There seems to be some contradictory opinions on Prohibition's overall effects, but what I seem to gather is that, while drinking overall went down, access to alcohol was still fairly easy (as alcohol isn't difficult to make), and the problem drinkers became more disruptive (due to consuming stronger, often poorly made stuff).
Right, but - I have never engaged in domestic abuse. I have never caused a car accident. I have never had a work accident. And yet, I drink daily.
Why should my own enjoyment of life be curtailed, simply because others can't behave themselves? That would be punishing me for others' failings, and that is unjust.
Not that agree with prohibition, I don't; but the general answer to your question is because that's how society works. Sometime you have to give something up because in net in makes things better overall.

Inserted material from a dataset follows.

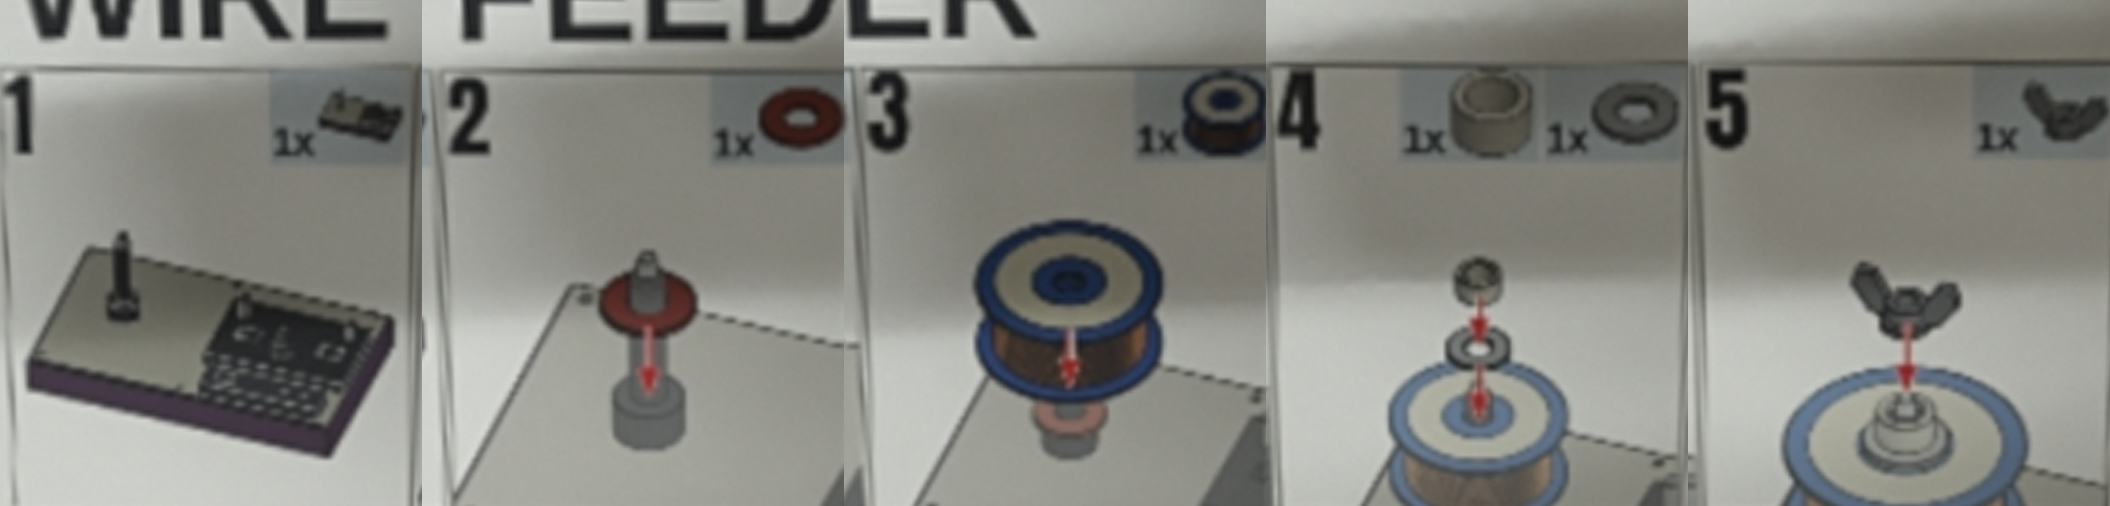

I think you may be applying an extreme case to the general population. Very few people are waking up with a hangover from 1-3 beers with dinner, and for those people it seems like it would be a very quickly self-resolving problem.
On the other hand, if someone's waking up on a Monday with a hangover because they had 300 ml of whiskey on a Sunday night, they're not representative of the general population, they're an alcoholic.
Those are all reasons why you might restrict your own alcohol intake (disclaimer: I very nearly never drink, myself). But they are not reasons why alcohol should be prohibited or legally restricted.
> nothing better than waking up monday morning feeling like you got punched in the stomach all night and barely able to hold a straight thought with the impeding stress of having to go to work and perform. so you get painkillers, insane amounts of coffee and maybe some other drug your GP blindly prescribed you and you go on about your day barely holding together the mess that you are
This is what i call the American approach.
While the rest of the world enjoys a couple of glasses of wine with friends or at dinner and that's the end of it, the American will down three full bottles of wine by himself and proceed to destroy family, health, relationships. And then blame it on the wine.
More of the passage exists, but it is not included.